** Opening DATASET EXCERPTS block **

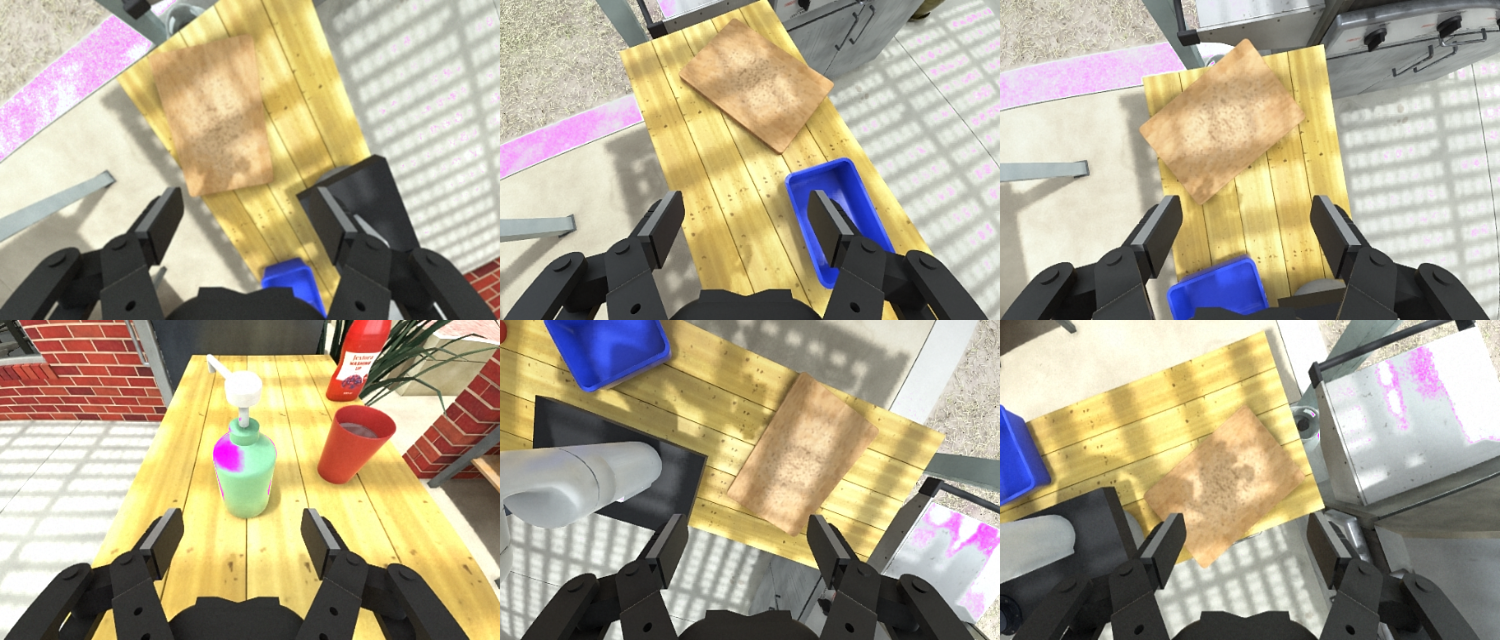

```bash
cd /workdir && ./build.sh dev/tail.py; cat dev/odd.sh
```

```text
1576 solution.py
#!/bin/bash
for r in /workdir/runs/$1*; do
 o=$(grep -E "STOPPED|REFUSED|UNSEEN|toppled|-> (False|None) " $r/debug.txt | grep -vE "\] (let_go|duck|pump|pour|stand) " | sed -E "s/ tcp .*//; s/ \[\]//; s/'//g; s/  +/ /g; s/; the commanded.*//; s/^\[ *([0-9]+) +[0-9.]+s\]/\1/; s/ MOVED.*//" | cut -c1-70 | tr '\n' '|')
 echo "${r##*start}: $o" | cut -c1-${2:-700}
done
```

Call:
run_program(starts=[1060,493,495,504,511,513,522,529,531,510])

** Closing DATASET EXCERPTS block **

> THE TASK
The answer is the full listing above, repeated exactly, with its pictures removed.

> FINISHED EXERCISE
```bash
cd /workdir && ./build.sh dev/tail.py; cat dev/odd.sh
```

```text
1576 solution.py
#!/bin/bash
for r in /workdir/runs/$1*; do
 o=$(grep -E "STOPPED|REFUSED|UNSEEN|toppled|-> (False|None) " $r/debug.txt | grep -vE "\] (let_go|duck|pump|pour|stand) " | sed -E "s/ tcp .*//; s/ \[\]//; s/'//g; s/  +/ /g; s/; the commanded.*//; s/^\[ *([0-9]+) +[0-9.]+s\]/\1/; s/ MOVED.*//" | cut -c1-70 | tr '\n' '|')
 echo "${r##*start}: $o" | cut -c1-${2:-700}
done
```

Call:
run_program(starts=[1060,493,495,504,511,513,522,529,531,510])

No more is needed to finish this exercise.